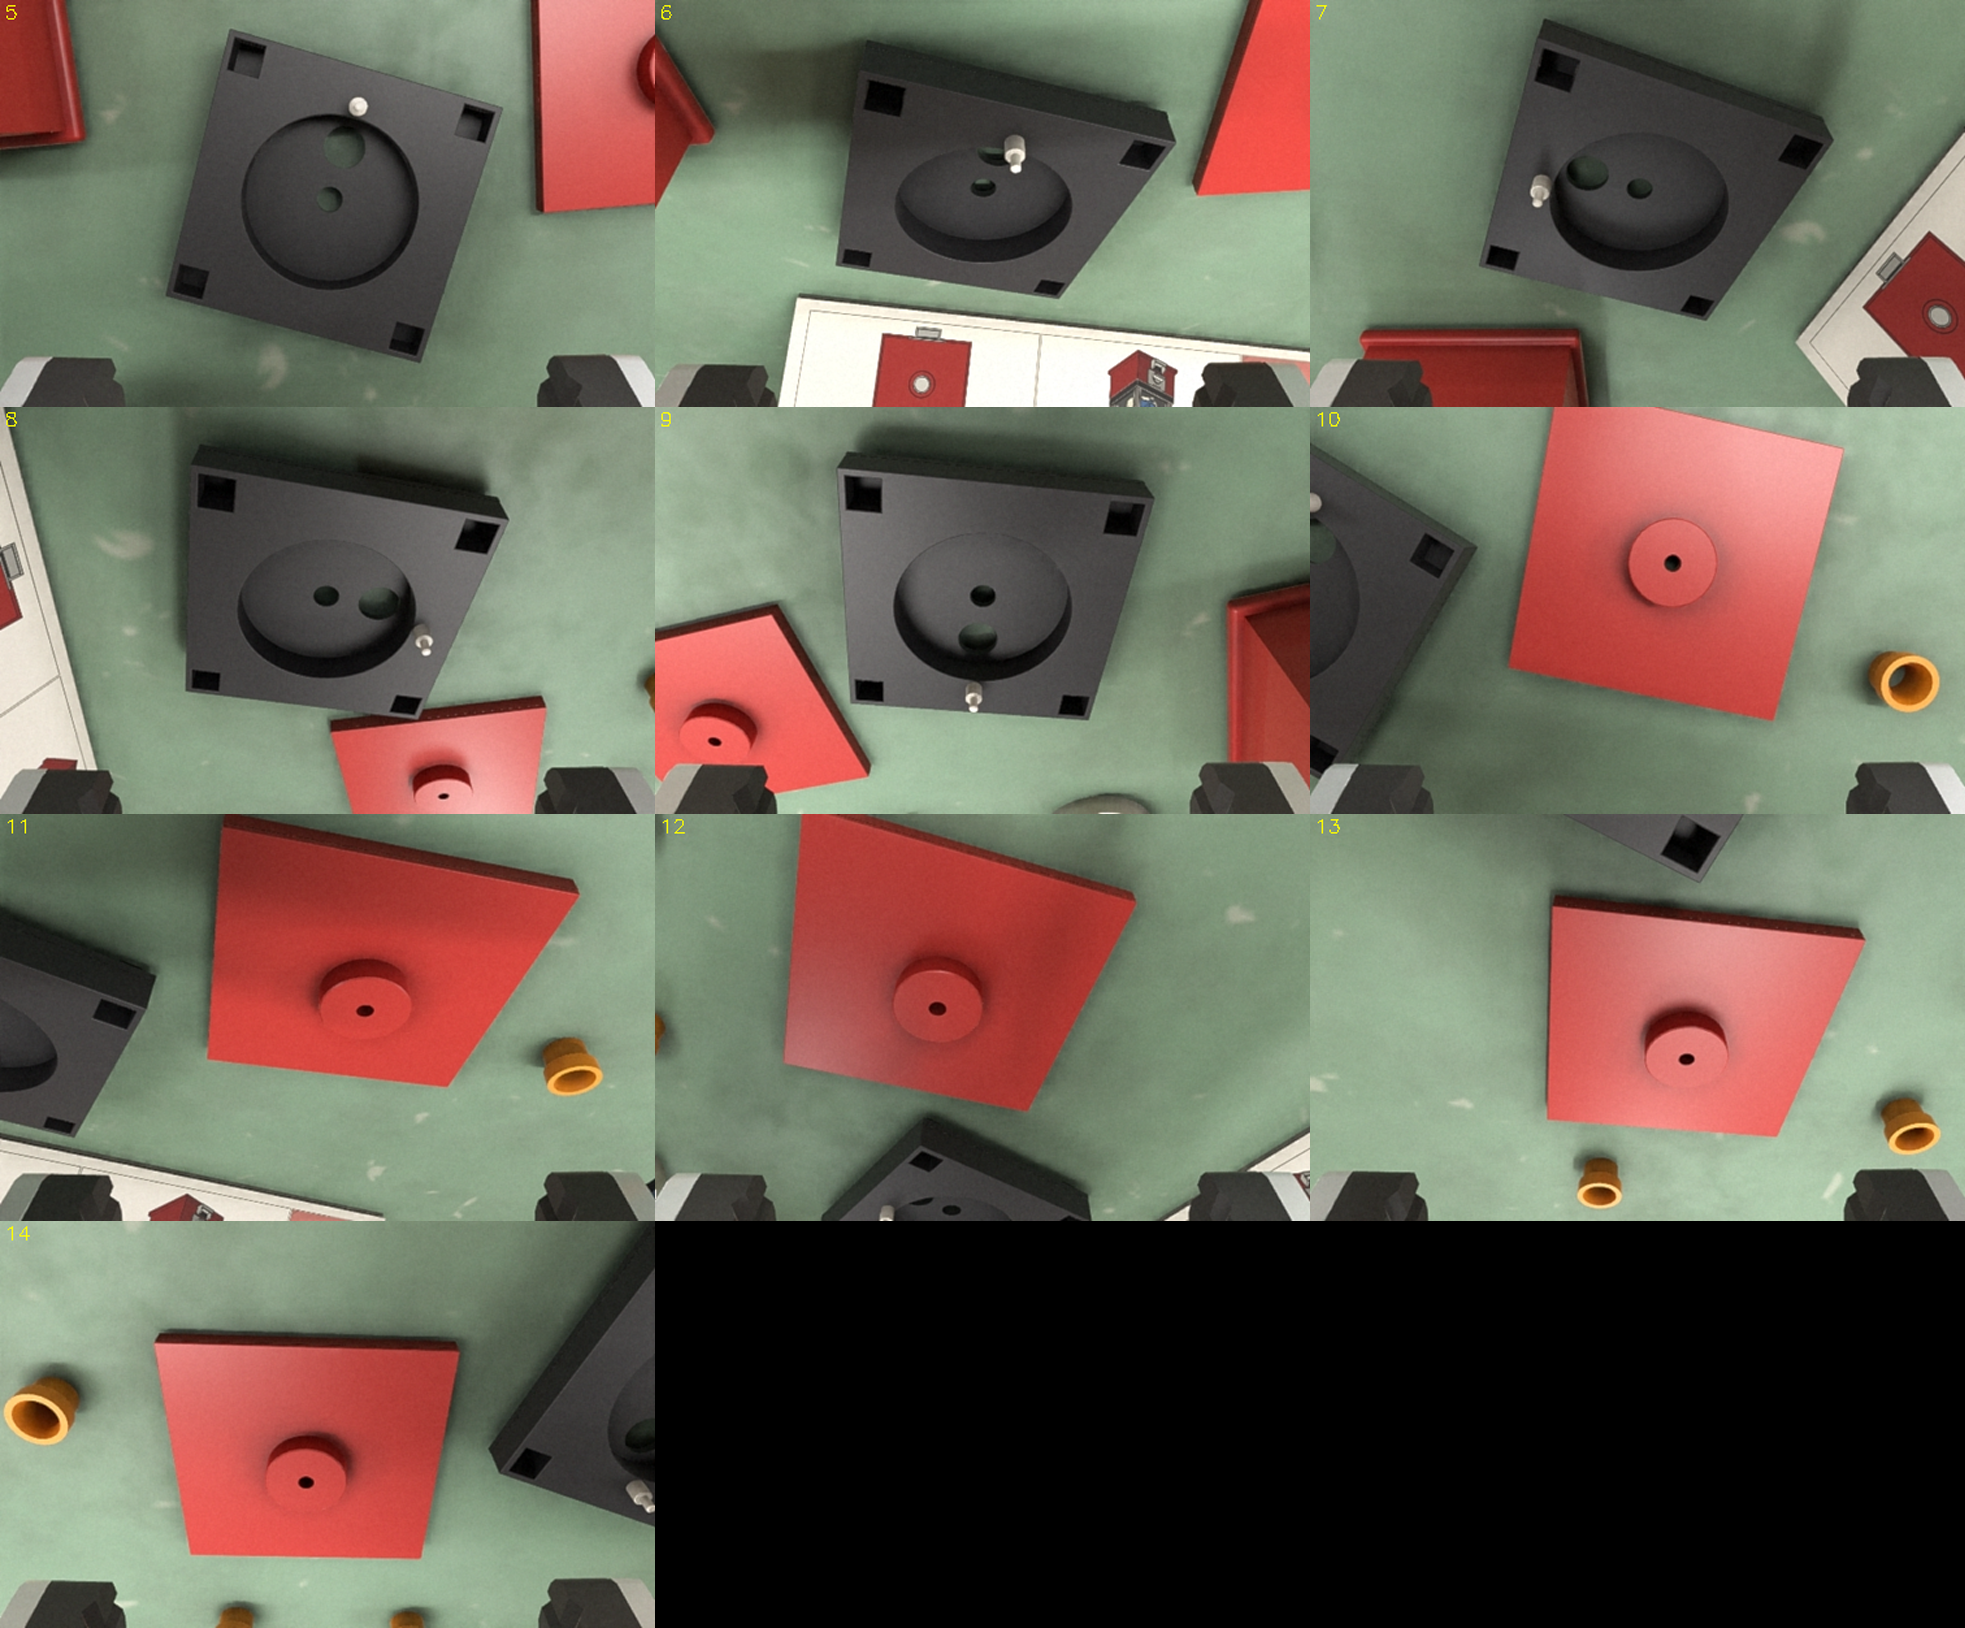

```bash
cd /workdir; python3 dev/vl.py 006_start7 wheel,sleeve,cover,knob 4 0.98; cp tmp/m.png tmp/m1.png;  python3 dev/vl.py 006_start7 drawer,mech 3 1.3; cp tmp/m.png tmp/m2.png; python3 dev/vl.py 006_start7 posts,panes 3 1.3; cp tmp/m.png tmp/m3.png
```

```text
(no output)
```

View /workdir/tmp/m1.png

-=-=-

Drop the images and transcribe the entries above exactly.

```bash
cd /workdir; python3 dev/vl.py 006_start7 wheel,sleeve,cover,knob 4 0.98; cp tmp/m.png tmp/m1.png;  python3 dev/vl.py 006_start7 drawer,mech 3 1.3; cp tmp/m.png tmp/m2.png; python3 dev/vl.py 006_start7 posts,panes 3 1.3; cp tmp/m.png tmp/m3.png
```

```text
(no output)
```

View /workdir/tmp/m1.png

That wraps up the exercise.